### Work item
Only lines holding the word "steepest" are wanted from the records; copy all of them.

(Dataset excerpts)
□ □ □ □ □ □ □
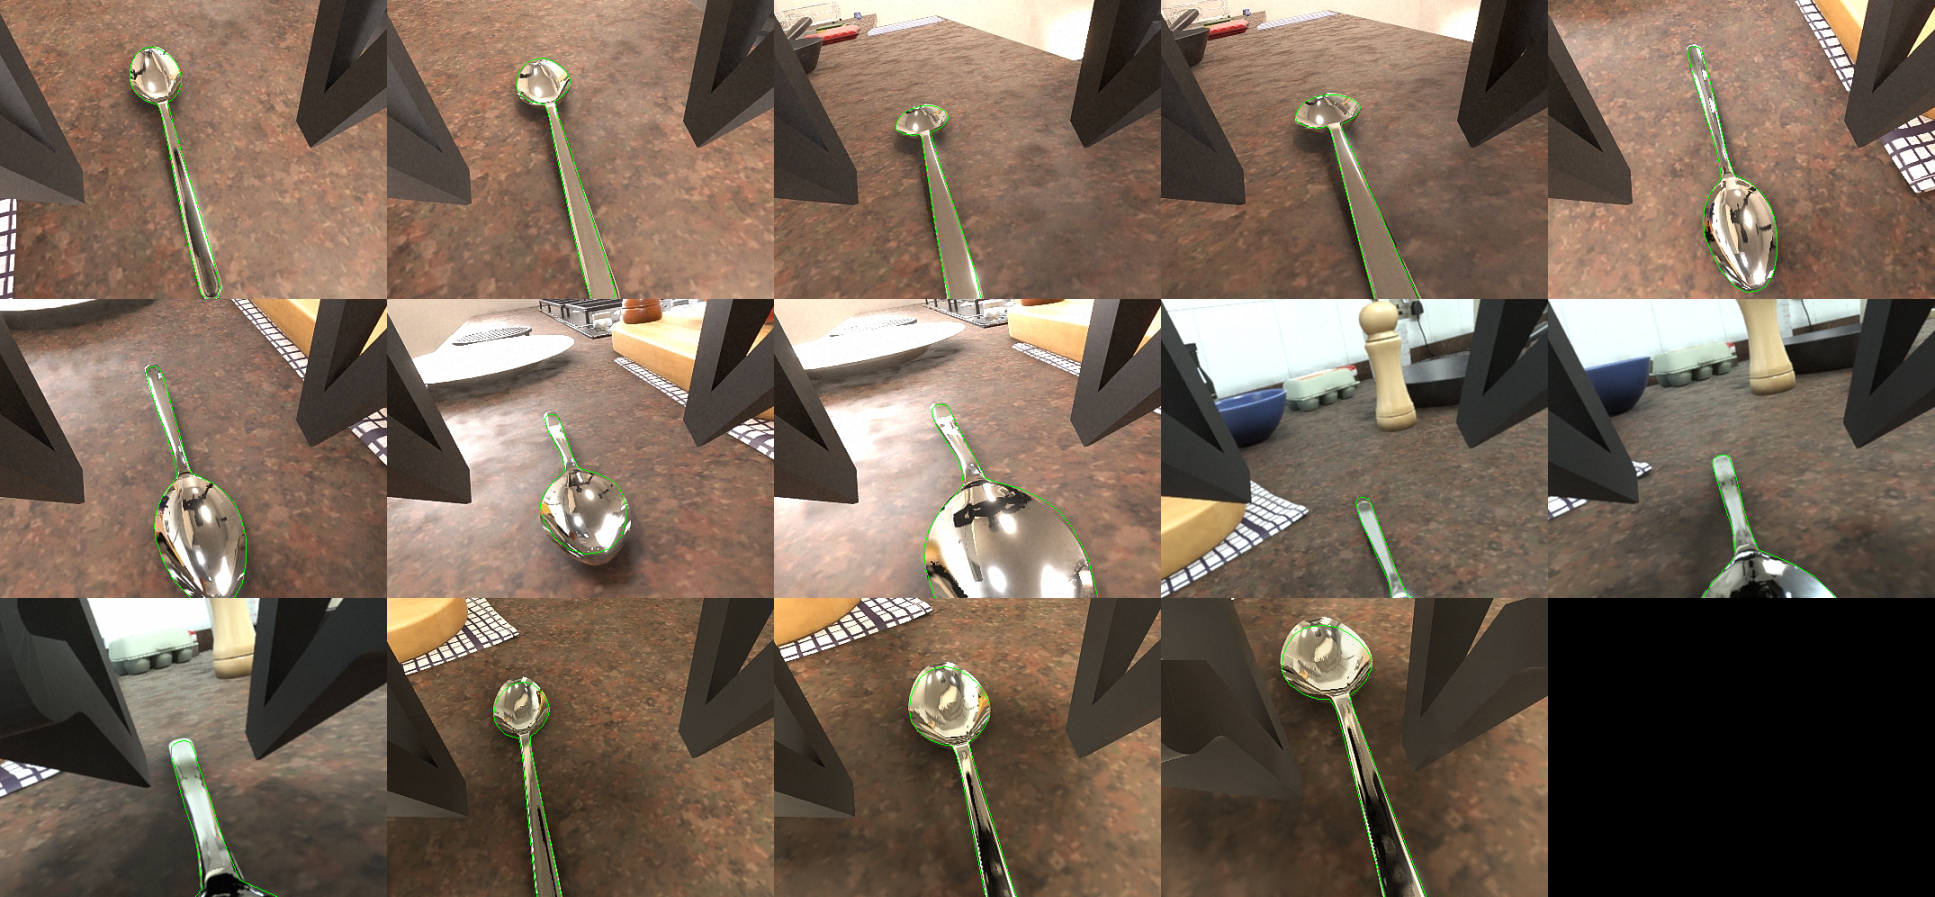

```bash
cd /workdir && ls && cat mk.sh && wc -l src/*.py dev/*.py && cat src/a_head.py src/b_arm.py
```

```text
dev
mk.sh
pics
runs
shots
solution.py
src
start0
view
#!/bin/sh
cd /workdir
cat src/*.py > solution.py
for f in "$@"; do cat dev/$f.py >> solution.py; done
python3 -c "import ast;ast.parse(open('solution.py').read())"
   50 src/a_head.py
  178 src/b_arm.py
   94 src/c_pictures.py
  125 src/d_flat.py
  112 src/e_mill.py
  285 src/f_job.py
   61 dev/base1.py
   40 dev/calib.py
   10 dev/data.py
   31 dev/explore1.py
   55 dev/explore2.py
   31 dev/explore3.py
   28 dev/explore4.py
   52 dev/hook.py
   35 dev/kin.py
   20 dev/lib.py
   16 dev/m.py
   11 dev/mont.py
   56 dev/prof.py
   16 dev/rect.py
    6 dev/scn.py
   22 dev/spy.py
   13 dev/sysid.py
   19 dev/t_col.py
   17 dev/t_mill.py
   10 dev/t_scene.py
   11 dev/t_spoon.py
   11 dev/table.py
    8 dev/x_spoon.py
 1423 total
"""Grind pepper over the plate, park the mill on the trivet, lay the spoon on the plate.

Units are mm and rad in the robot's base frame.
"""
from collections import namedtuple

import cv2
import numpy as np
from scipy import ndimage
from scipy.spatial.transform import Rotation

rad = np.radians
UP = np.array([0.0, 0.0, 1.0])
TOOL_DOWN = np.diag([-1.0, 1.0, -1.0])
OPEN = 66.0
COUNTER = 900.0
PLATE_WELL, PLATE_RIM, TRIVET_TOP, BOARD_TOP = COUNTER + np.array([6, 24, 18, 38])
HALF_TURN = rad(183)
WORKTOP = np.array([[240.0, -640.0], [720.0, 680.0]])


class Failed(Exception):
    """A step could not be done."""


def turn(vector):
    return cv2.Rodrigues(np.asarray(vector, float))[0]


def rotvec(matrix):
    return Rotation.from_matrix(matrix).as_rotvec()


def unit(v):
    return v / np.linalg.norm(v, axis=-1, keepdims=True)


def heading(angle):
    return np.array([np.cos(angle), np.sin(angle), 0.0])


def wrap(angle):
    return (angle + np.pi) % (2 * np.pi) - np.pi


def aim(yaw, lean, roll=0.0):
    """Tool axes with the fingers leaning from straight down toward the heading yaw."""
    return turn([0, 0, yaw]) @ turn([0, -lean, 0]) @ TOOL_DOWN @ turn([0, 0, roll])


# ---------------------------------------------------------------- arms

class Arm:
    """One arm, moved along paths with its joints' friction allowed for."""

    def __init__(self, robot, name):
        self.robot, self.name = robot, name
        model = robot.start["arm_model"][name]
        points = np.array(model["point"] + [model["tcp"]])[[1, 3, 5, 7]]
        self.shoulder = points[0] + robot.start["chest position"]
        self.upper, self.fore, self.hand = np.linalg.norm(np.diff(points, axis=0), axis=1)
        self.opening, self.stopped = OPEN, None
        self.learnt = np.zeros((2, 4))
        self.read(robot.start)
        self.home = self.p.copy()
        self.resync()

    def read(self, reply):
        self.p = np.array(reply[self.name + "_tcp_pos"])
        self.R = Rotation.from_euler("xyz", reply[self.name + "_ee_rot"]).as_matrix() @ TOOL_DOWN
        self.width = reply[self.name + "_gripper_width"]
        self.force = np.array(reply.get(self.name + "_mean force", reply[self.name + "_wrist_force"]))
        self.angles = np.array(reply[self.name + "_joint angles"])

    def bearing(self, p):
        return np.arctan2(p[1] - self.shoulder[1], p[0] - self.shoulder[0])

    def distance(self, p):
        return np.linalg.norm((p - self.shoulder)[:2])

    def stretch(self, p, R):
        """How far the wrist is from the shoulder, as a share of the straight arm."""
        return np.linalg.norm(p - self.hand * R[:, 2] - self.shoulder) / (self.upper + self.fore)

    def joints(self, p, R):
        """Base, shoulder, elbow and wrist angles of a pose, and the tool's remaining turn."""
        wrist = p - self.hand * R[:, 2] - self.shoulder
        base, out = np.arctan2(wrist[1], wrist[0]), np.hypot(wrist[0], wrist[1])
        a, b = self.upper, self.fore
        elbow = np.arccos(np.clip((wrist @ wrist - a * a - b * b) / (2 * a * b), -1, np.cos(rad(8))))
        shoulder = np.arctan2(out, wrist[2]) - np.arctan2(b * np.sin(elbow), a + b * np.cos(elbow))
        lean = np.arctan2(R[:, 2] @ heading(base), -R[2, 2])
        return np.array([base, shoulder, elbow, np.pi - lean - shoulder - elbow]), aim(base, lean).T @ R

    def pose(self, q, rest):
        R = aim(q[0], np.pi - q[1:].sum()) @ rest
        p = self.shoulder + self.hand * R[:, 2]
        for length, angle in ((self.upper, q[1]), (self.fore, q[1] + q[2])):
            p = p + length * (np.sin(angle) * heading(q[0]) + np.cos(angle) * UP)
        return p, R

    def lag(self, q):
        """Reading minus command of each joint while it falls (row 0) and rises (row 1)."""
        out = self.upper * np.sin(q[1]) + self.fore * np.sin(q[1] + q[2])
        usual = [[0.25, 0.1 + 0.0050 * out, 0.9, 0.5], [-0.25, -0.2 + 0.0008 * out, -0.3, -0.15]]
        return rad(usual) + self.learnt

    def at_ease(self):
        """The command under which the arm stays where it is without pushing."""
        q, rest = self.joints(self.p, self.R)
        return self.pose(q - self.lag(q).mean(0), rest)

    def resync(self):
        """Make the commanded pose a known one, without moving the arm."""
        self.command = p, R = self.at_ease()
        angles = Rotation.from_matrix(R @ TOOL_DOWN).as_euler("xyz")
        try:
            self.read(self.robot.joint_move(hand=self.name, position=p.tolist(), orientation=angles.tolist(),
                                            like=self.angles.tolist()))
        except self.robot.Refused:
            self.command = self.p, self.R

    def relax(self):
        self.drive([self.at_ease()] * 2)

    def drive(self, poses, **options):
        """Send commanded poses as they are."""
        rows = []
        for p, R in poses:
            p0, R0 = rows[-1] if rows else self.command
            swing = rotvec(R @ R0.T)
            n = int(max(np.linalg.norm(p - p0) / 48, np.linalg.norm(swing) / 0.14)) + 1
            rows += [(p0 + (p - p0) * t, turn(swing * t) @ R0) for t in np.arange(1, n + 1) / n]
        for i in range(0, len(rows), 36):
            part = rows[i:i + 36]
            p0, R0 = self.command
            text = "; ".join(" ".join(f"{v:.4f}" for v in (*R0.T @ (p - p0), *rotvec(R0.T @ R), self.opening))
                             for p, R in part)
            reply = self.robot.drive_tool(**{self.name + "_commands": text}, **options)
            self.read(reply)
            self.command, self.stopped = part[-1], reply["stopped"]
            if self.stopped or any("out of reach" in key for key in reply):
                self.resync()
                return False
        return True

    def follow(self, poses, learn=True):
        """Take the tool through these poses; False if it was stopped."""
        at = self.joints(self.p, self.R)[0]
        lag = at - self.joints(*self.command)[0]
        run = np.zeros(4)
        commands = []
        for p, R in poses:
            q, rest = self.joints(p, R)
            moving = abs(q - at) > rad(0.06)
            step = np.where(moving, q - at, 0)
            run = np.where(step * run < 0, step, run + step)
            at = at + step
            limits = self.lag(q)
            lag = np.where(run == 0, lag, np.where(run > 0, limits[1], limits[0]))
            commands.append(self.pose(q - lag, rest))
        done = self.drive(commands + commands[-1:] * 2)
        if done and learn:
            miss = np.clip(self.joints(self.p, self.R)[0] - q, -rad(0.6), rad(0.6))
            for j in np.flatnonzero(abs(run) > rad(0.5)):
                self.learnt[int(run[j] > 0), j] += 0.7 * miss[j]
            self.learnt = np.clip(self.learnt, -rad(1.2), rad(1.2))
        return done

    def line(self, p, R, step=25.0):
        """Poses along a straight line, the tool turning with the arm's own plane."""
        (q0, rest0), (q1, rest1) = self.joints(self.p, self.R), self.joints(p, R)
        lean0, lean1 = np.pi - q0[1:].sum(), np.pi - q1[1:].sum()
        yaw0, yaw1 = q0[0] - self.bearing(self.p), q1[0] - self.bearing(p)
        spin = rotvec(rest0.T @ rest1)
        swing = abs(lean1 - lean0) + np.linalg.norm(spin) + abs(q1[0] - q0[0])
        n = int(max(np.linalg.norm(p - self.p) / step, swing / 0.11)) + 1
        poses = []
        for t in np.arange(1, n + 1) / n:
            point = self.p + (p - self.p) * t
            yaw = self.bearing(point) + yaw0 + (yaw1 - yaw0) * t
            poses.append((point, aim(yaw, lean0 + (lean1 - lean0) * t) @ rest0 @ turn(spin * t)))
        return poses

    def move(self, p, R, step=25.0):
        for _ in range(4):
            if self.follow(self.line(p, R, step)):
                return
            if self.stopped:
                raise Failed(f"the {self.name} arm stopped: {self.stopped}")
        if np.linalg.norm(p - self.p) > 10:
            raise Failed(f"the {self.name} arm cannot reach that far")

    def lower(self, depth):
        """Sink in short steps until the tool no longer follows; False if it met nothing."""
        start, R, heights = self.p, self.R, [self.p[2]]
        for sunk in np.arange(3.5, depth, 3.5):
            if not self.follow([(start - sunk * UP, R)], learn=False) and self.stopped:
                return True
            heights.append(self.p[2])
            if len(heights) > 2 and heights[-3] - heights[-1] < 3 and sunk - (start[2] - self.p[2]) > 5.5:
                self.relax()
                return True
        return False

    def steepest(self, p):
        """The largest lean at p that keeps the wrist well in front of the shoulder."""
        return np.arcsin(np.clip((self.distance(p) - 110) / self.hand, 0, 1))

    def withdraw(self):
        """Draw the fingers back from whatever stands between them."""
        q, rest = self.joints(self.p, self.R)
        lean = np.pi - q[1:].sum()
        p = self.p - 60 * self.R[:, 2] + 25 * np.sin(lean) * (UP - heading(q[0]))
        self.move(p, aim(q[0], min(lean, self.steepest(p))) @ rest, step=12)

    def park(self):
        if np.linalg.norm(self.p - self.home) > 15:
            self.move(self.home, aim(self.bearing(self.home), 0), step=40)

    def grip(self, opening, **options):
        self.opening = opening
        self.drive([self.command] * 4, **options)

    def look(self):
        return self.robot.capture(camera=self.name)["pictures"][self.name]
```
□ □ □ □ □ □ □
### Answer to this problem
    def steepest(self, p):
        self.move(p, aim(q[0], min(lean, self.steepest(p))) @ rest, step=12)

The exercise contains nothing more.